Sesekali kamipun berhenti untuk
sekadar minum. Sesekali memegang akar-akar untuk tetap bisa naik tanjakan bertangga
ini. Sesekali mengatur nafas senin-kamis kami yang kepayahan.
Setelah kurang lebih 45 menit hingga satu jam akhirnya sampailah kami ke Hutan Mati. 45 menit untuk anak-anak yang masih belum berdosa karena relatif cukup mudah menggapainya. Mereka bergerak cepat meninggalkan saya yang kepayahan.
Satu jam untuk saya yang sudah
berlumuran dosa hingga kepayahan untuk mencapai hutan mati. Banyak berhenti,
istirahat, gantian gendong balita, berhenti untuk minum, hingga mengatur nafas
senin kamis kami. Wajar ya, bagi kepala empat yang jarang berolah raga, untuk naik
Hutan Mati saja begitu payahnya.
Namun, kepayahan saya akhirnya
terbayar, tepat satu belokan tajam dalam tangga, tiba-tiba terpampang pagar,
4-5 tangga saya daki, terpampanglah area lapangan yang di belakangnya terdapat
pohon-pohon dengan menyisakan dahan dan ranting berwarna hitam, masih berdiri
tegak. Dan inilah hutan mati.
Setelah menapakkan kaki pada tangga terakhir,
saya pun berhenti. Mengatur nafas terlebih dahulu. Menyapu bersih sekelilingnya.

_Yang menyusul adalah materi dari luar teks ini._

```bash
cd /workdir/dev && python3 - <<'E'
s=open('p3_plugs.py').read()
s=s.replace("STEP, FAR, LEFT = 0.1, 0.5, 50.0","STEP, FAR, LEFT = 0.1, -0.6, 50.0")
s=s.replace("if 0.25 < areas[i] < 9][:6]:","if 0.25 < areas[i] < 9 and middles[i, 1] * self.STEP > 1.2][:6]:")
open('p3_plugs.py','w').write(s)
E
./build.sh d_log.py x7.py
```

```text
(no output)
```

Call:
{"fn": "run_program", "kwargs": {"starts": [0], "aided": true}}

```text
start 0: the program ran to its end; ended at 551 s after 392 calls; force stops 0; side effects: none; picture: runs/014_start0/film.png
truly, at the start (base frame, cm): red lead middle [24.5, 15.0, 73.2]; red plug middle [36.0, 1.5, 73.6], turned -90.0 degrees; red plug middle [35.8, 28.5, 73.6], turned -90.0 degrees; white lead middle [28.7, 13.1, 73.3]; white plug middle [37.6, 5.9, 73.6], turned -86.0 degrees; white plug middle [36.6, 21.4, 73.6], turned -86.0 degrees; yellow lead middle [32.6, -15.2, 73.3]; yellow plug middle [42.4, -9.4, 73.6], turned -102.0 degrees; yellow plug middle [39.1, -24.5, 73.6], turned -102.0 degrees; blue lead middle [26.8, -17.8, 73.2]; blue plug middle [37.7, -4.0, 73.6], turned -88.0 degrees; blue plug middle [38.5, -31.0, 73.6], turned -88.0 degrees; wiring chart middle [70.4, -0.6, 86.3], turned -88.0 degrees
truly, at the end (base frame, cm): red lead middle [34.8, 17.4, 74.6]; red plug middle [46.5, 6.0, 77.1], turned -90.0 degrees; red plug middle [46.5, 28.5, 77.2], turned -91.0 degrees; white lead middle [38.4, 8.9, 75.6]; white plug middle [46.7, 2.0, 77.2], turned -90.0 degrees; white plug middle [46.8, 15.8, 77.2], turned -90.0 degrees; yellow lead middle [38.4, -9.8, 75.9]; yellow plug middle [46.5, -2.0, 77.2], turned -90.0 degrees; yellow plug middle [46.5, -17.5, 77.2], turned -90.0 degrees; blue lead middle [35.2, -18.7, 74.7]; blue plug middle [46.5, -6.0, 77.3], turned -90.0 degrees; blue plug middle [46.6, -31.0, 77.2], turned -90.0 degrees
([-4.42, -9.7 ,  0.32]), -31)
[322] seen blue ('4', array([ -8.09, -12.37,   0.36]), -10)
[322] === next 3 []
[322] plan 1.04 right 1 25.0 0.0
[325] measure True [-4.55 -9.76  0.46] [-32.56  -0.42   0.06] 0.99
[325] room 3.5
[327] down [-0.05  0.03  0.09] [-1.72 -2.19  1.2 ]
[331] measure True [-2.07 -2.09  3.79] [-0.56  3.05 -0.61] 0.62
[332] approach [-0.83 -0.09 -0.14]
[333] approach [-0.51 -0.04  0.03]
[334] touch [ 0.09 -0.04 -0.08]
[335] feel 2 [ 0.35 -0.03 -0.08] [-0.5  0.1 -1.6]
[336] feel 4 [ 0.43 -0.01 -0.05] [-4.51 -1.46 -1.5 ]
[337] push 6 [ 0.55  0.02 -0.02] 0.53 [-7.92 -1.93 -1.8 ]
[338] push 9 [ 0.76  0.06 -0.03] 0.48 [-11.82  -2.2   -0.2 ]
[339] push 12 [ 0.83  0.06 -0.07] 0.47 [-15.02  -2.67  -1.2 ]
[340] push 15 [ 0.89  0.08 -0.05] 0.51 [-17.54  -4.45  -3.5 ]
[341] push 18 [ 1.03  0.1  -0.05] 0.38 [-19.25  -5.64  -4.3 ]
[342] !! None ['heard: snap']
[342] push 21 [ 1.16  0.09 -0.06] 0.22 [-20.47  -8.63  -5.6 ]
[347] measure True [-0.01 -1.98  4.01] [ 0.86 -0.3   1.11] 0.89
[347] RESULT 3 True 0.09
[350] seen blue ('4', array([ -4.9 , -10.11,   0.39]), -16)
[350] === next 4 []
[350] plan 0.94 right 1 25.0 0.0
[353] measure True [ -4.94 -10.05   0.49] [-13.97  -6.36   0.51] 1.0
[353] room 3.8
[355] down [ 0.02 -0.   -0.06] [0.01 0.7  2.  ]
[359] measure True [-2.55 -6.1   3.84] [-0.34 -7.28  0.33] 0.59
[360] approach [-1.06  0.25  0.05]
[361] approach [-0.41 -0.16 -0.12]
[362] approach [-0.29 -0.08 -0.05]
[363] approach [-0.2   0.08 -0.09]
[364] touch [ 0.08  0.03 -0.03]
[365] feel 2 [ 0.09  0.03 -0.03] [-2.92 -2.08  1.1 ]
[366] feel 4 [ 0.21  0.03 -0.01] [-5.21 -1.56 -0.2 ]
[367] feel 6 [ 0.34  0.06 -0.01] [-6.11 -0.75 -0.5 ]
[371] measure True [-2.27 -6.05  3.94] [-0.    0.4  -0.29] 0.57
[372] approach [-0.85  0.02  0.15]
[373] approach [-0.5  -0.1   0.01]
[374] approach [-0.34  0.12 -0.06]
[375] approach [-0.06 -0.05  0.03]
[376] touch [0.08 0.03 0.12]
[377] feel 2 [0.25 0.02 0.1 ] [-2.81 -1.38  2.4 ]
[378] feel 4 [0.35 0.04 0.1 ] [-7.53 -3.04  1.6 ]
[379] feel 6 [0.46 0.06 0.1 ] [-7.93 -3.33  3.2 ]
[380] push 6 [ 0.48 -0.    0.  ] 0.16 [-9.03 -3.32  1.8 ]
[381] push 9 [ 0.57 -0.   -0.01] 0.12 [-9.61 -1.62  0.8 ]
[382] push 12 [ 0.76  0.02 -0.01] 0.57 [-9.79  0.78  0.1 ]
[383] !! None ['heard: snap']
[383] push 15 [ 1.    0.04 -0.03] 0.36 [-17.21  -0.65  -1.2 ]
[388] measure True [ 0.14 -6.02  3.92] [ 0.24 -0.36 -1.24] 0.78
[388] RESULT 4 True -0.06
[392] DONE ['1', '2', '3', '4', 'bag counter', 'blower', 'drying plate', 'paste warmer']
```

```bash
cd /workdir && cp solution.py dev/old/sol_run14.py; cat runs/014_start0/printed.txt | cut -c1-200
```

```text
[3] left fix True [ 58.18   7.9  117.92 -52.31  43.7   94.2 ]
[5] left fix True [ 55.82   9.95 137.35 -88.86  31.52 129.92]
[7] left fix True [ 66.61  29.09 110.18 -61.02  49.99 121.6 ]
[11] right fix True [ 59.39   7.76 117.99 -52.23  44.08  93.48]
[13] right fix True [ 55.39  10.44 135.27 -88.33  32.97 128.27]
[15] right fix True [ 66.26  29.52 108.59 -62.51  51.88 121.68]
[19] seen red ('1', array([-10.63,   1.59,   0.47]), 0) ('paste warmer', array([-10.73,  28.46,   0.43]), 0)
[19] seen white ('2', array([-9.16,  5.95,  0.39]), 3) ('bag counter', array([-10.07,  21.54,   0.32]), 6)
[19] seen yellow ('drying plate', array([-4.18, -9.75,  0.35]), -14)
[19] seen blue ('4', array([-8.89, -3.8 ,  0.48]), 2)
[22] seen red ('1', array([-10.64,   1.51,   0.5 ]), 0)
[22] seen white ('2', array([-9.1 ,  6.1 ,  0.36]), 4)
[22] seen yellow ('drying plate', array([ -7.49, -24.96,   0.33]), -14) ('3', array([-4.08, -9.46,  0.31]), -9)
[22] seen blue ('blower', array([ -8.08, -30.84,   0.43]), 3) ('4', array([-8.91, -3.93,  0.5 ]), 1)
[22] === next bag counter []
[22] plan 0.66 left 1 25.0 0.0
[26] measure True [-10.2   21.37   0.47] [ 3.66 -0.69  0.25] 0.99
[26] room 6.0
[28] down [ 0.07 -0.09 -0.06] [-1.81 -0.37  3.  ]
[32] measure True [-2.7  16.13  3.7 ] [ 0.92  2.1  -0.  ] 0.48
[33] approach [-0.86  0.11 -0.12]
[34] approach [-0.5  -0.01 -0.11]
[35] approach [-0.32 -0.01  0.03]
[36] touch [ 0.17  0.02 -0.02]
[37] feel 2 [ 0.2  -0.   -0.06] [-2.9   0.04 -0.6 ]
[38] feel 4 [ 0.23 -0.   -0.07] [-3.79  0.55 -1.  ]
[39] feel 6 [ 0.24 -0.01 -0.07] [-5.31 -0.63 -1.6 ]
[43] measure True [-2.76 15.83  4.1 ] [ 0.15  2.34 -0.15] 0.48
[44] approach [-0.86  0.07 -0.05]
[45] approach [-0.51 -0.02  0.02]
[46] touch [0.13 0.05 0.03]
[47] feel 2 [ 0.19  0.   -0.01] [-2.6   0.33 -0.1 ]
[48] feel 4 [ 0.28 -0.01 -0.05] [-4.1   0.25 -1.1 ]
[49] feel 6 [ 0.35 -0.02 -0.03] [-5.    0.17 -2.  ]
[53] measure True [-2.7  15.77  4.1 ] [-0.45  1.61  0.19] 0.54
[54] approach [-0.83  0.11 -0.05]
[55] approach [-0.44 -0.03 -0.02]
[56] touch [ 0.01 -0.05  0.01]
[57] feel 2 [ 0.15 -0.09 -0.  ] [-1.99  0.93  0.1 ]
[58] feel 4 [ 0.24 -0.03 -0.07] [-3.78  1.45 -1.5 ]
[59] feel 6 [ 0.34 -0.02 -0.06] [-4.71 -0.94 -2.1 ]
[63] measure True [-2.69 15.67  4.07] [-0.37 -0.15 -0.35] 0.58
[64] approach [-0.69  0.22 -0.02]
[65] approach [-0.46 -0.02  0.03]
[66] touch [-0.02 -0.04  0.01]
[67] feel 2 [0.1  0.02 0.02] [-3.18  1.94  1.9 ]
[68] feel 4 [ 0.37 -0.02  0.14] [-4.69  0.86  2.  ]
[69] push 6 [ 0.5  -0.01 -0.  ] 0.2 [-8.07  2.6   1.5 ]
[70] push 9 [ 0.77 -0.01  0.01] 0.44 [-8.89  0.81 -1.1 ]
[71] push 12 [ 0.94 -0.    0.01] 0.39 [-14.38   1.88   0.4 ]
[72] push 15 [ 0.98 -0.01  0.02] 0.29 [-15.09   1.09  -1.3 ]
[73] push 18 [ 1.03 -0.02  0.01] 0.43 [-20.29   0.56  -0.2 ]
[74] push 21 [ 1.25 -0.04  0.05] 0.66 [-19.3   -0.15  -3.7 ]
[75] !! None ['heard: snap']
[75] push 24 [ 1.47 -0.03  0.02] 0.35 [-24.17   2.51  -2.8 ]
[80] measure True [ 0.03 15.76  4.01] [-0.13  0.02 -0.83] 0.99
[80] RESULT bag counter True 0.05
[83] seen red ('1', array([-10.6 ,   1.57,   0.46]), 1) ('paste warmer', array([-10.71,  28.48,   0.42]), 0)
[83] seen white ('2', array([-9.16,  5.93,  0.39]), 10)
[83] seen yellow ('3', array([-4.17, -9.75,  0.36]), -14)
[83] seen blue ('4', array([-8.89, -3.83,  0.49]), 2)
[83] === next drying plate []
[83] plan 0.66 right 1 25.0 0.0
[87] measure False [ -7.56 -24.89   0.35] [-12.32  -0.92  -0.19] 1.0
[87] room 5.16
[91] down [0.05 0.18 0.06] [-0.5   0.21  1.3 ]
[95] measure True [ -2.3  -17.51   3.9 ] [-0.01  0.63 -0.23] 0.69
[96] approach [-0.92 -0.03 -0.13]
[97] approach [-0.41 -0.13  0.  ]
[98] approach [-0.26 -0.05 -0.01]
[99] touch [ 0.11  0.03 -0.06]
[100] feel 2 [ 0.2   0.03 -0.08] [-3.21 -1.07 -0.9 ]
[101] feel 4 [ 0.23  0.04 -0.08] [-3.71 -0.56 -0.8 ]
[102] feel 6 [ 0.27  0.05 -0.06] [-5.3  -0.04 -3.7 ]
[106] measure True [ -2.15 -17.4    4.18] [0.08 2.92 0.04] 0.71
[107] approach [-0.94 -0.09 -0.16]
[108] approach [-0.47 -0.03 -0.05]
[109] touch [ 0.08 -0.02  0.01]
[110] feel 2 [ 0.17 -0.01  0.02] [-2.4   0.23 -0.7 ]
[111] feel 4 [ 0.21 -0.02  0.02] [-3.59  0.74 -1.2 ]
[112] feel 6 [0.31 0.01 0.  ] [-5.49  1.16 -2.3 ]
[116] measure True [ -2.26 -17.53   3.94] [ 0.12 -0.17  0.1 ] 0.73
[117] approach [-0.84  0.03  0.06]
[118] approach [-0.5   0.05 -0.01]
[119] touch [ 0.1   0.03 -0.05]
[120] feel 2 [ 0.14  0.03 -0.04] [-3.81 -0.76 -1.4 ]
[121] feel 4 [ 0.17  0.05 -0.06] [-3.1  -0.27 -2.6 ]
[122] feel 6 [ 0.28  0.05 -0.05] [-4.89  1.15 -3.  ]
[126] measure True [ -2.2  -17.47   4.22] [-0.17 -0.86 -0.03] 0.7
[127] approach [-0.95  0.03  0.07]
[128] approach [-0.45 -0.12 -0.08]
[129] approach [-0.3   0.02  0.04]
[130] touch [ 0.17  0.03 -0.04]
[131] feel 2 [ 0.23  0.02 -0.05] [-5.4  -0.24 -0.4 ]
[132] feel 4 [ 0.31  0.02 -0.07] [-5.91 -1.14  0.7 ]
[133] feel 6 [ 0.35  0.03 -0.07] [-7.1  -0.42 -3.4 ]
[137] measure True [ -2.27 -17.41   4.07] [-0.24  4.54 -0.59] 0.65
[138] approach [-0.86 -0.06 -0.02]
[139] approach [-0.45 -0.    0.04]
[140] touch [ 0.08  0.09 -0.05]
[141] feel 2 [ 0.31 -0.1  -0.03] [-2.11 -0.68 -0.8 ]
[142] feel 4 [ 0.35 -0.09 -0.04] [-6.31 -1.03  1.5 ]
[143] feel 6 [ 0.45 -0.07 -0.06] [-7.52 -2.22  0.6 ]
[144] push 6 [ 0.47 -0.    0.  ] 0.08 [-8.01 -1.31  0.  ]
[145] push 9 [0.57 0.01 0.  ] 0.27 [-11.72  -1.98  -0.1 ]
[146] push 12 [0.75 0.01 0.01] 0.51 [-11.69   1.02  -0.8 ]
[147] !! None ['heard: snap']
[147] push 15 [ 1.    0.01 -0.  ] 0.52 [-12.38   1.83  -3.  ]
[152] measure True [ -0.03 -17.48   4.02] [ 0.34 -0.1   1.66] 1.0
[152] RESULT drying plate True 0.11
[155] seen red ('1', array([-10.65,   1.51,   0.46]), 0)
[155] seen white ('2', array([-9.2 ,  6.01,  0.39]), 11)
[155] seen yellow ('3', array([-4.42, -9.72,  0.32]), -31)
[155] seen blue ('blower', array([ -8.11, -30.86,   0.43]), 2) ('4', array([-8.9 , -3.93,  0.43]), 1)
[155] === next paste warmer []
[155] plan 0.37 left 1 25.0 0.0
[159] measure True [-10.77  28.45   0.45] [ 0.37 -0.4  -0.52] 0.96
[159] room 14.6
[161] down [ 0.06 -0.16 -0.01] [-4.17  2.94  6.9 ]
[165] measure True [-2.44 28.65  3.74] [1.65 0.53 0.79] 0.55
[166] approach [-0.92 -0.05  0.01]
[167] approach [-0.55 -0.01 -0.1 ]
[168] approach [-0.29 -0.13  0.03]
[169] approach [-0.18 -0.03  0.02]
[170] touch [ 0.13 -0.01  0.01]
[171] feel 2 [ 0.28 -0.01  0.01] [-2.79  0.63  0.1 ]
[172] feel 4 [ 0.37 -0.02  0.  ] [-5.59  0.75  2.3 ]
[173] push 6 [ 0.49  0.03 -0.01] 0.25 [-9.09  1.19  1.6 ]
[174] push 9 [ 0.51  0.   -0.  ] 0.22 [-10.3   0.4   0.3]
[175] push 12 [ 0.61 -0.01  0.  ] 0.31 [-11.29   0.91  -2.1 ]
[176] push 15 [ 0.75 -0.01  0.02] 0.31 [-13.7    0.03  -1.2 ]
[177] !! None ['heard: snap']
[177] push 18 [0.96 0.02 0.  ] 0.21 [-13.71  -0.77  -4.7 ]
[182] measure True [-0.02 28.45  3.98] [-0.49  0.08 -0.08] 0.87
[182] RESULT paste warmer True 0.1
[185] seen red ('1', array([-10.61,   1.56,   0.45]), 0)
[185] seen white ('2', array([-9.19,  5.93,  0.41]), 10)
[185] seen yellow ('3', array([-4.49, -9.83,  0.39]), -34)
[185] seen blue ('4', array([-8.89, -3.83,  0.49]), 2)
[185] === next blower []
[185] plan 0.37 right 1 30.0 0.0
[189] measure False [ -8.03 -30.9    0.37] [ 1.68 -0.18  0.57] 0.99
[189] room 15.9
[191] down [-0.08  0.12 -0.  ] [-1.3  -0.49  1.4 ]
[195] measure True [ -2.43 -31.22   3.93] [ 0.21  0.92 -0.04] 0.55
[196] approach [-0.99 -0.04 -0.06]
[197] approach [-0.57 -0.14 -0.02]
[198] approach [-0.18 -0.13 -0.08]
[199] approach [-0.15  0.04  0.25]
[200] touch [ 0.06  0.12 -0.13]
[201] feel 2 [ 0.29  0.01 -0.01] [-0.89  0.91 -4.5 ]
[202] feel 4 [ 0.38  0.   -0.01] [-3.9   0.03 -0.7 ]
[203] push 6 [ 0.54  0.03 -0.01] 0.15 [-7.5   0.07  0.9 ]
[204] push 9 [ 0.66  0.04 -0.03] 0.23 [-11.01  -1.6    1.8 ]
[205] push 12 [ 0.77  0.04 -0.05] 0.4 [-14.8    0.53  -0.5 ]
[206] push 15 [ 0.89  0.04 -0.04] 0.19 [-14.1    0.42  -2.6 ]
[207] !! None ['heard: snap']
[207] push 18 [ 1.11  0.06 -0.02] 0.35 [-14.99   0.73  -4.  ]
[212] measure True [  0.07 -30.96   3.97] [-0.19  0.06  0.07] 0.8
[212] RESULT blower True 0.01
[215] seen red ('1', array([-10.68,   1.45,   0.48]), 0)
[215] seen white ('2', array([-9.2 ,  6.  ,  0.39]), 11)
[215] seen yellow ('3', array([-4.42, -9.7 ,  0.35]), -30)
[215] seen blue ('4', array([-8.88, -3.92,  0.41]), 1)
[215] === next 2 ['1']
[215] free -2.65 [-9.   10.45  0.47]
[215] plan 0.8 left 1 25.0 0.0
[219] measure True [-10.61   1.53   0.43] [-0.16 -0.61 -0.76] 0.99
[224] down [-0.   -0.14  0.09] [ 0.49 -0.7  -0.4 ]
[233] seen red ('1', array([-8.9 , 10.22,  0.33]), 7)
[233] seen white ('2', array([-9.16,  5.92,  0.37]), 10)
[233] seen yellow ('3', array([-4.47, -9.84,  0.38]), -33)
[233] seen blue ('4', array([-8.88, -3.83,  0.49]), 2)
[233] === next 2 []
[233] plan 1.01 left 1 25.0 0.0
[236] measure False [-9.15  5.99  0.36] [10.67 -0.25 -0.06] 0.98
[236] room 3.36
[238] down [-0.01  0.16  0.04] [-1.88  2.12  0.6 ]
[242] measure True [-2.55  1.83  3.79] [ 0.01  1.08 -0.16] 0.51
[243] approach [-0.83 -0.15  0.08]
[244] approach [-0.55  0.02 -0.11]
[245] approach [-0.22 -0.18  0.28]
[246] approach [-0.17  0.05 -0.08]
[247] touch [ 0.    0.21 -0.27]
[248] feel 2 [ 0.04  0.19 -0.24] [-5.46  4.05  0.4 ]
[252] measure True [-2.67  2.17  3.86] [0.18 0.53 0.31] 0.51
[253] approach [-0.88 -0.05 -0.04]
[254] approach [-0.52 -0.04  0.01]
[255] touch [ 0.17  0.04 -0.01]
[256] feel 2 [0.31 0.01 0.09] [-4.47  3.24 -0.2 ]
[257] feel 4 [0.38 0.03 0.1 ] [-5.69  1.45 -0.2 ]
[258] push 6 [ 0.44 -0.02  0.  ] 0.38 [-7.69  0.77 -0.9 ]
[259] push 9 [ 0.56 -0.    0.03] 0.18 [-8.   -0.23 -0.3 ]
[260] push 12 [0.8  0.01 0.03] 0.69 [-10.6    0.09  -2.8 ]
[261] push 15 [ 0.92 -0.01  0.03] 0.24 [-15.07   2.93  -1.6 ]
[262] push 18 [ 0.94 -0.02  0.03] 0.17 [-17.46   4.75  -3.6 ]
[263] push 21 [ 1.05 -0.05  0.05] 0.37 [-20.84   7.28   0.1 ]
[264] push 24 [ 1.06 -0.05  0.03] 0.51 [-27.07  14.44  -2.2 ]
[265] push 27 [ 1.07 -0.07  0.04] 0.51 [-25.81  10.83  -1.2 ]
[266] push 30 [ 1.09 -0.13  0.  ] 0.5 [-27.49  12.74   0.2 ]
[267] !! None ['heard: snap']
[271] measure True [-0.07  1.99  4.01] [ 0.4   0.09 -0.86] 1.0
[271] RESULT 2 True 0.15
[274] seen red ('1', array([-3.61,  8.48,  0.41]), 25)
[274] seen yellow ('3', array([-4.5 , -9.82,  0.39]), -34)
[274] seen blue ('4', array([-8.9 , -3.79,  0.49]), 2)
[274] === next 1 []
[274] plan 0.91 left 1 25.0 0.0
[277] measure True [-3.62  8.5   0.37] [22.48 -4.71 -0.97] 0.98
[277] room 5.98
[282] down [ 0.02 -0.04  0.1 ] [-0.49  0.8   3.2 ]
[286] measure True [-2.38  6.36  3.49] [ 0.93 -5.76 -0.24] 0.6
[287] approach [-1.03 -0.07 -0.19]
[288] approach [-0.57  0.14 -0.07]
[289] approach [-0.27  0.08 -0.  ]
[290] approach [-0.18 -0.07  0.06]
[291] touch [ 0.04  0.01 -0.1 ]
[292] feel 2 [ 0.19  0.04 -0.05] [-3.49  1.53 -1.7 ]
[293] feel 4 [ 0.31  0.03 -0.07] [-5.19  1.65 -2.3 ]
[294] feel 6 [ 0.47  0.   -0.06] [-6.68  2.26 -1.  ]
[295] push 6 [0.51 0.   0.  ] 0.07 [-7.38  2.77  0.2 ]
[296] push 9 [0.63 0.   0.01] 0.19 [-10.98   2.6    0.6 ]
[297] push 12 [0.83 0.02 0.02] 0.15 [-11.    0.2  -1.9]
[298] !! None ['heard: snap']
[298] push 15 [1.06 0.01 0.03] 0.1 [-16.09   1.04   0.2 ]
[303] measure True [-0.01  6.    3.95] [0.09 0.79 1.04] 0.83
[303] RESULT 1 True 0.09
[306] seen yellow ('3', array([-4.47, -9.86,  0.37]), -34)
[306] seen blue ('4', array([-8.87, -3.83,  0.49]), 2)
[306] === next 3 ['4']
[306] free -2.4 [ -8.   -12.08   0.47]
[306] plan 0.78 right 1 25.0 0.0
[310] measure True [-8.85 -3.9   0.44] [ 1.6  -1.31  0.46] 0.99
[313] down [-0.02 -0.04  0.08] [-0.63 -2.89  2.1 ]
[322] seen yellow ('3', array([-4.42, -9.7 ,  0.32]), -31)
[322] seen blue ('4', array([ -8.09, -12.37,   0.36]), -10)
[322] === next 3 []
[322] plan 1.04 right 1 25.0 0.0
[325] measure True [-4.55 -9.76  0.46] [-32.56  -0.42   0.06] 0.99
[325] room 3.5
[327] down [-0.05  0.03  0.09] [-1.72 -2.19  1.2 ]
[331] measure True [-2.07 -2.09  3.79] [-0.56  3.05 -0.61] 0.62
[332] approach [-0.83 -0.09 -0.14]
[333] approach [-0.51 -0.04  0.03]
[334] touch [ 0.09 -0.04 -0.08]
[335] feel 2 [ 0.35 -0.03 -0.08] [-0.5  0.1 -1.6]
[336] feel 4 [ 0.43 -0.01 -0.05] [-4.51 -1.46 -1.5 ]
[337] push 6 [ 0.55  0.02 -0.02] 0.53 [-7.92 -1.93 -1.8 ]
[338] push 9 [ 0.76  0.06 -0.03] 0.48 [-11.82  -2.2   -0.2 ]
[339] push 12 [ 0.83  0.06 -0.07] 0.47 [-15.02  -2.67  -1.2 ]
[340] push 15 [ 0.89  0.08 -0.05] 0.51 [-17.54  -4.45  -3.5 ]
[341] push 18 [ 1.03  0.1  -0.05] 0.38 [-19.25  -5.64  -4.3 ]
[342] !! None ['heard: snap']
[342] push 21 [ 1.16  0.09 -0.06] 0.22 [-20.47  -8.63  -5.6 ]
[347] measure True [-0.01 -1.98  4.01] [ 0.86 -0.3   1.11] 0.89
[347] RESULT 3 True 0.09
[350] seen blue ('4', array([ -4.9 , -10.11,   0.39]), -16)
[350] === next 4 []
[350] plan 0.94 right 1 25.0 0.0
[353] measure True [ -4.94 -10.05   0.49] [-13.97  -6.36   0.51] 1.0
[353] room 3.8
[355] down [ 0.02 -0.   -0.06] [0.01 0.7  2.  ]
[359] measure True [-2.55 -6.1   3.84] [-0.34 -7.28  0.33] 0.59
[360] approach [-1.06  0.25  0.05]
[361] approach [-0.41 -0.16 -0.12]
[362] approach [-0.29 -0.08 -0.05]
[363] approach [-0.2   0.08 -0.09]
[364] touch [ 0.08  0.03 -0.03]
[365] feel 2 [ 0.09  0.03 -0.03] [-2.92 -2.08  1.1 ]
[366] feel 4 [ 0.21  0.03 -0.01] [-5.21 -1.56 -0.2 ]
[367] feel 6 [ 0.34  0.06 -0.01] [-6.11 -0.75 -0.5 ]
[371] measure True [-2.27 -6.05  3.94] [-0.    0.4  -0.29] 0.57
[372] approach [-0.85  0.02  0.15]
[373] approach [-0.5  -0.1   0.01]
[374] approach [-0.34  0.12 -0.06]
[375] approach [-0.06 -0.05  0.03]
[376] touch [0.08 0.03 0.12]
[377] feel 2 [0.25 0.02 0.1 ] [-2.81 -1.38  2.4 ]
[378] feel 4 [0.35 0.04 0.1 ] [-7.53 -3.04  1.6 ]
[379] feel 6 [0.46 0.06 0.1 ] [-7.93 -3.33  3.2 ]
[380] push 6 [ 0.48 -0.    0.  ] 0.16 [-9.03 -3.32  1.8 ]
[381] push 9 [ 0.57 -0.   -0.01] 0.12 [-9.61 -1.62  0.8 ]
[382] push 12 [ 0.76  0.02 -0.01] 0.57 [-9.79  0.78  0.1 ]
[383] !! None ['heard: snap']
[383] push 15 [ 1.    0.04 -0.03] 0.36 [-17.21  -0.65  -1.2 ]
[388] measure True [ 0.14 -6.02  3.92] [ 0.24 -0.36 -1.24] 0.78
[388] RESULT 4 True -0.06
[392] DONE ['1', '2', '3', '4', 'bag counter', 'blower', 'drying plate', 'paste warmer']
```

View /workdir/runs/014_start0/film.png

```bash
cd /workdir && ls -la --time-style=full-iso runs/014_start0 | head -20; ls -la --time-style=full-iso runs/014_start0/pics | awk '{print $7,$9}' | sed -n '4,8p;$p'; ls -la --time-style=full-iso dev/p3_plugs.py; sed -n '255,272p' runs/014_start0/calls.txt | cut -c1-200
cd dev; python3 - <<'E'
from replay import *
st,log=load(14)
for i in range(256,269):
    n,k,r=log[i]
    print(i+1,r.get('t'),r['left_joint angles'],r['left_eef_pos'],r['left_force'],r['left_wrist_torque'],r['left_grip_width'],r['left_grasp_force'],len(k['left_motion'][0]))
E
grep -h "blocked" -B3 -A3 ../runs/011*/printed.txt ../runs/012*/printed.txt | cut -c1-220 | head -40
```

Di Belakang hutan mati terdapat
hamparan puncak Gunung Papandayan. Subhanallah. Inilah lukisan Tuhan yang tidak
bisa tergantikan dengan lukisan manapun. Sisa-sisa kebakaran alami menyisakan pohon silhuet berwarna hitam. Namun di belakangnya tetap rimbun hutan hijau dan lebat.
![]() |
Emak-emak Millenial & GenZ bergaya di Hutan Mati Gunung Papandayan |
Spot Foto Hutan Mati Gunung Papandayan
Saya pun kembali tersadar, menatap
pohon-pohon kekeringan sisa-sisa terbakar oleh letusan. Pohon-pohon mati. Makanya
disebut Hutan Mati. Karena area ini hanya berisi pohon-pohon yang telah mati.
Areanya cukup luas, anak-anak
bisa bermain di sini. Berlarian
ke sana kemari. Tentu saja harus dengan pengawasan. Karena di sebelah kiri saat
saya sampai terdapat jurang yang dalam. Walaupun dipagari tetap tidak
membiarkan anak-anak sendiri, kecuali sudah dewasa.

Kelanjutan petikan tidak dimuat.